For by grace you have been saved through faith, and that not of yourselves; it is the gift of God, not of works, lest anyone should boast. For we are His workmanship, created in Christ Jesus for good works, which God prepared beforehand that we should walk in them. (Eph. 2:8-10)

Present tense:

For the message of the cross is foolishness to those who are perishing, but to us who are being saved it is the power of God. (1 Cor 1:18)

Future tense:

Much more then, having now been justified by His blood, we shall be saved from wrath through Him. (Rom. 5:9)

It is common in systematics to divide these tenses into differing benefits, past tense being Justification, present tense being Sanctification, and future tense being Glorification.

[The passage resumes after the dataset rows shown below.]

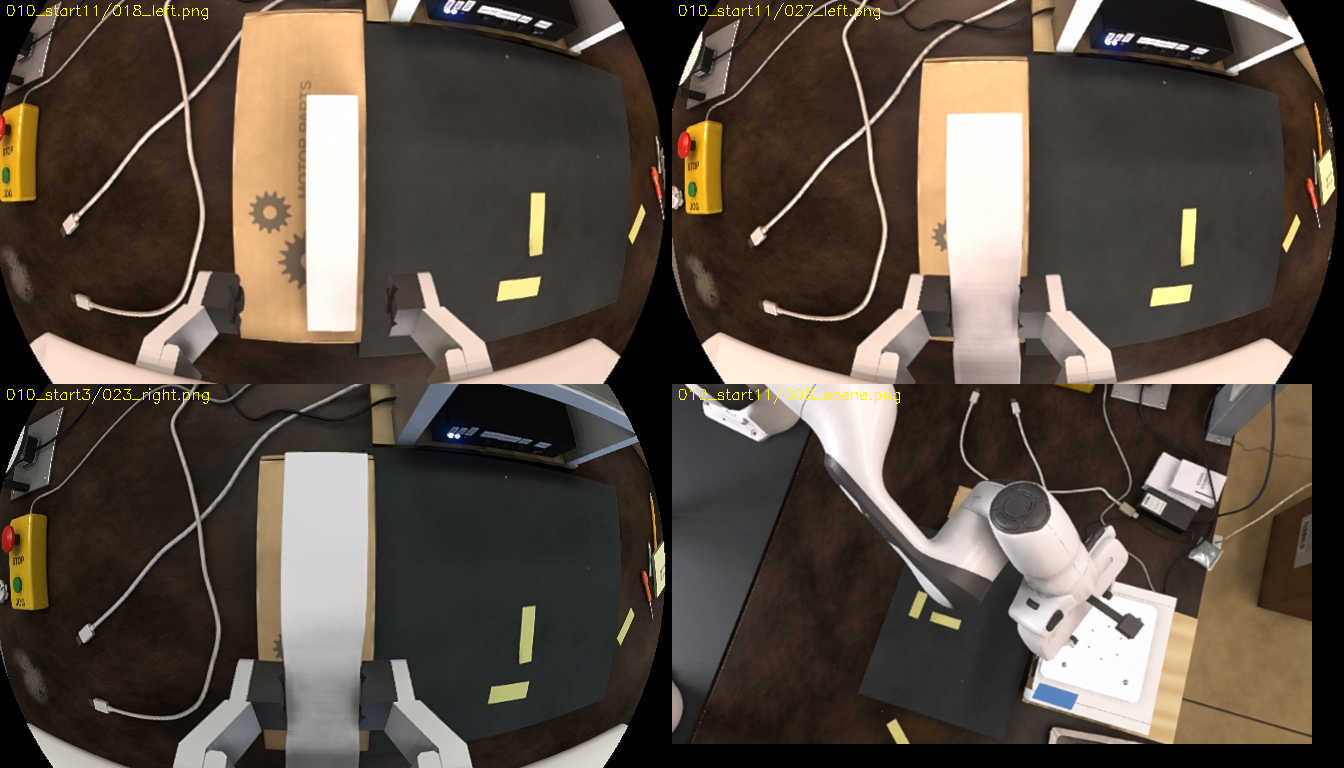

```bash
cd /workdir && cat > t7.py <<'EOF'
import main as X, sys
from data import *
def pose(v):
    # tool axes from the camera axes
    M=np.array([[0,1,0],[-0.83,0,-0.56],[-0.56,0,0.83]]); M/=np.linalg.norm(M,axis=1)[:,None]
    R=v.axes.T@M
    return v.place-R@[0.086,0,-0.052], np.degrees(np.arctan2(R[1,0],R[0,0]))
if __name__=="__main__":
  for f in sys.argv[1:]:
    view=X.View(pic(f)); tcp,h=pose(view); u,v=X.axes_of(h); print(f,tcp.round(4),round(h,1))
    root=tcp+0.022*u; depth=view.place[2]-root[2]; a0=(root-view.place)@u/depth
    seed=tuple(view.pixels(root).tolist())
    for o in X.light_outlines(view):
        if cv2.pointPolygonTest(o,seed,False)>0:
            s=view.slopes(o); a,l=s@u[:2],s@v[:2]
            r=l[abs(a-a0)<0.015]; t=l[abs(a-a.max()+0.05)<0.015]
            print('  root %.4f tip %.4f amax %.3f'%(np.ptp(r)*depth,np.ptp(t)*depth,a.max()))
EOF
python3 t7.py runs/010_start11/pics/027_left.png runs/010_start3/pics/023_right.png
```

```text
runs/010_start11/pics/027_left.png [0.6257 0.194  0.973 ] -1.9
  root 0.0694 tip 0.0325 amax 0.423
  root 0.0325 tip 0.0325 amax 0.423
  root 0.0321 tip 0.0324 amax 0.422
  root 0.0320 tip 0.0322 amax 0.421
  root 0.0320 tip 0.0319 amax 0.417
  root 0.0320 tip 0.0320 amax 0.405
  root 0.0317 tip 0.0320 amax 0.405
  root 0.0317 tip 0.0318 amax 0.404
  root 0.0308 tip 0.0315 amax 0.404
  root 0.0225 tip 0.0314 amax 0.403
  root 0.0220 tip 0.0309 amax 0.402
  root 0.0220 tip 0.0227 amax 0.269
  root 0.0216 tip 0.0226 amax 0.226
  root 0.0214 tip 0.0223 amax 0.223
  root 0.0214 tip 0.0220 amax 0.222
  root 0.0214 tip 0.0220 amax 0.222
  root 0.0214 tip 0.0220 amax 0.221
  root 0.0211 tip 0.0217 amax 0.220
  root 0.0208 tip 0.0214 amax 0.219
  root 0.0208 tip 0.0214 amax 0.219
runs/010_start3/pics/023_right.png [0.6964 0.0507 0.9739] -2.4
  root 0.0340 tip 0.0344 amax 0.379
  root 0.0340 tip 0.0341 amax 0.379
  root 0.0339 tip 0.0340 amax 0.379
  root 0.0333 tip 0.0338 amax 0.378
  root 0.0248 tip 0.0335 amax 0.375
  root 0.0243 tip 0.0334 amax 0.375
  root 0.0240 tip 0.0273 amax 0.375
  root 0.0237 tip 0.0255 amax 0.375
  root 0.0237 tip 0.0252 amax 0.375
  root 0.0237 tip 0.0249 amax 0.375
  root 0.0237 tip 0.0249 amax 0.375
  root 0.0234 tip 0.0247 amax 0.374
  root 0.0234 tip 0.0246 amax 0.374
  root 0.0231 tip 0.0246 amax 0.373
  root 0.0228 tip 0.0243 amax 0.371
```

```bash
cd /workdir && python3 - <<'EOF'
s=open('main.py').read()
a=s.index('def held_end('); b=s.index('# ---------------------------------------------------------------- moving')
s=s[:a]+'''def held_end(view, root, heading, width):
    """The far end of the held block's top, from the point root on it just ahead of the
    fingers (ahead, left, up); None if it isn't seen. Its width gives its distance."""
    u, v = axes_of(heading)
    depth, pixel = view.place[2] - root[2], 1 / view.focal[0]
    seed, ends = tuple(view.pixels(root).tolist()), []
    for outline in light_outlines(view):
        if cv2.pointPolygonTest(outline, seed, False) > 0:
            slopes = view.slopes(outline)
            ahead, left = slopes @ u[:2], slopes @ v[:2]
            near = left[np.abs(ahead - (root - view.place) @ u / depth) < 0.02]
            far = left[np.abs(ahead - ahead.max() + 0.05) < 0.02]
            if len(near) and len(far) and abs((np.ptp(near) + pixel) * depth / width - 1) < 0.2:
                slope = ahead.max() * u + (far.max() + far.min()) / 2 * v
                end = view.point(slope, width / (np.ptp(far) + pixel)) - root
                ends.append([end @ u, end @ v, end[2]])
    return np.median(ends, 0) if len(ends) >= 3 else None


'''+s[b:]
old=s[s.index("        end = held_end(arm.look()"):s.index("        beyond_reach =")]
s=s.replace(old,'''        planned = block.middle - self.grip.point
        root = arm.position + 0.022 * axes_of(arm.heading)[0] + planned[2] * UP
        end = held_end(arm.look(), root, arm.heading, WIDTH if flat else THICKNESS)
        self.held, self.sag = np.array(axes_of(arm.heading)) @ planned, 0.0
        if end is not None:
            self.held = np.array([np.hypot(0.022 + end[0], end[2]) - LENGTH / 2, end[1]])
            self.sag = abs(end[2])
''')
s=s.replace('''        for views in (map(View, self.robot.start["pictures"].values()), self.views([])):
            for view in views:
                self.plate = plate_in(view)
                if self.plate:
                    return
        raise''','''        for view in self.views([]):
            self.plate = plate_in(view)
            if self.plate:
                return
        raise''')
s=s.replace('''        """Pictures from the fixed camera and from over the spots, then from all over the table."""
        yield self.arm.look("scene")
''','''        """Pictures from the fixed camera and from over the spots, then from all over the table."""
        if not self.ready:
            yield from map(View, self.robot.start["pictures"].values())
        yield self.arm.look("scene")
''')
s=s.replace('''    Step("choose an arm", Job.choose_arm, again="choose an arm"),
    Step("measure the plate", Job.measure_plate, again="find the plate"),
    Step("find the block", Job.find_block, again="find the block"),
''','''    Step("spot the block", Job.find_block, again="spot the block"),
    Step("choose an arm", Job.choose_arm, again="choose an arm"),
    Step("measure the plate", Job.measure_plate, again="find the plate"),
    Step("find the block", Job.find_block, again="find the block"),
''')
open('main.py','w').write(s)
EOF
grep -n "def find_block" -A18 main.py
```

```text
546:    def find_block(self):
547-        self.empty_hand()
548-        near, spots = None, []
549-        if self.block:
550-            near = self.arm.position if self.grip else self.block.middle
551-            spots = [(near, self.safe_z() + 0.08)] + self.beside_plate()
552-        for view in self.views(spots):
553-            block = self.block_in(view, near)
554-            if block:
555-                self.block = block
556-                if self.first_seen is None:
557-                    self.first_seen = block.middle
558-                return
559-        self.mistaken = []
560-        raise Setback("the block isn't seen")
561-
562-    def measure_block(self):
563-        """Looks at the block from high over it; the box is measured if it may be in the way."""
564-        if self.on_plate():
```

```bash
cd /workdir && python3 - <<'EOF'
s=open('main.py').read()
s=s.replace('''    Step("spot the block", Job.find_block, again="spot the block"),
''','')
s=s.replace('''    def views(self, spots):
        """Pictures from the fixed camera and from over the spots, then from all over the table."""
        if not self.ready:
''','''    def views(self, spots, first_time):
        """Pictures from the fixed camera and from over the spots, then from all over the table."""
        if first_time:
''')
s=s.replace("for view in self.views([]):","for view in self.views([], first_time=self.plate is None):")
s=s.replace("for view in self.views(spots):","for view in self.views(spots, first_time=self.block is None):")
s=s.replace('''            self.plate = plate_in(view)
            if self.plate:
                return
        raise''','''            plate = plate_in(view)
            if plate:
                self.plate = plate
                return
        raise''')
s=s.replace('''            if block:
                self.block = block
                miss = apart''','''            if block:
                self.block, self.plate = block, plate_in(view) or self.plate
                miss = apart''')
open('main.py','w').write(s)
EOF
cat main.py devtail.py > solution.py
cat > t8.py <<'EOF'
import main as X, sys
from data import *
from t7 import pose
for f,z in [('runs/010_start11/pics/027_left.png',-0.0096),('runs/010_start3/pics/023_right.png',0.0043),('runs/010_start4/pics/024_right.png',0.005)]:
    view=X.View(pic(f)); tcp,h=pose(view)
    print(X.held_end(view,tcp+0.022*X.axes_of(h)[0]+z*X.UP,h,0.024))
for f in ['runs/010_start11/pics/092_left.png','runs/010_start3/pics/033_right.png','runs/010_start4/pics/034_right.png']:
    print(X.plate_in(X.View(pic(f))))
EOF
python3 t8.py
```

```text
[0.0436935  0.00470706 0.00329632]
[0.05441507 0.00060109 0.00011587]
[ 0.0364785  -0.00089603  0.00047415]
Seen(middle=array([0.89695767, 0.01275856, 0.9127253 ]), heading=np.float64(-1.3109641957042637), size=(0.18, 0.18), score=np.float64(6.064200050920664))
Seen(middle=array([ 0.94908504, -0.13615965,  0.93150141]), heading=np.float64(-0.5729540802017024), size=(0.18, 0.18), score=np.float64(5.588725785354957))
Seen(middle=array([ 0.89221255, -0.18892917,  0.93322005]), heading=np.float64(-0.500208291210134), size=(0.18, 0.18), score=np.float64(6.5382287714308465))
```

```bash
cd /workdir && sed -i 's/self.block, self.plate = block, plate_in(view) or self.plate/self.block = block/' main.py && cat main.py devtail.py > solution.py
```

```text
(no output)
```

Piper’s breakdown is a bit different in his article:

  • In justification, faith receives a finished work of Christ performed outside of us and counted as ours — imputed to us.
  • In sanctification, faith receives an ongoing power of Christ that works inside us for practical holiness.
  • In final salvation at the last judgment, faith is confirmed by the sanctifying fruit it has borne, and we are saved through that fruit and that faith. As Paul says in 2 Thessalonians 2:13, “God chose you as the first fruits to be saved, through sanctification by the Spirit and belief in the truth.”

It seems to me that Piper speaks comfortably in both ways, but here is pointing up the judicial or forensic aspect of Salvation relative to both the past and the future. But no matter. I presume we all agree that each of these benefits do in fact flesh out the more holistic meaning of “salvation,” beyond just justification.  But a major problem, as I see it, is that these inseparable benefits of Union with Christ by faith are often unduly disjointed.  They are treated as though one is initially justified—right with God, as Piper puts it—and then one begins the next phase on that bases, i.e., Sanctification; then at the end of the lifelong work of Sanctification, one comes to the Last Judgement, passing through to the final and consummate stage of Glorification. Particularly for Piper, the future aspect of Salvation follows a judgment based upon all of what has gone before. Thus, fruits are brought forward as confirmations of living faith in the Last Judgement such that one cannot properly say that this future aspect of Salvation is “by means of faith alone.”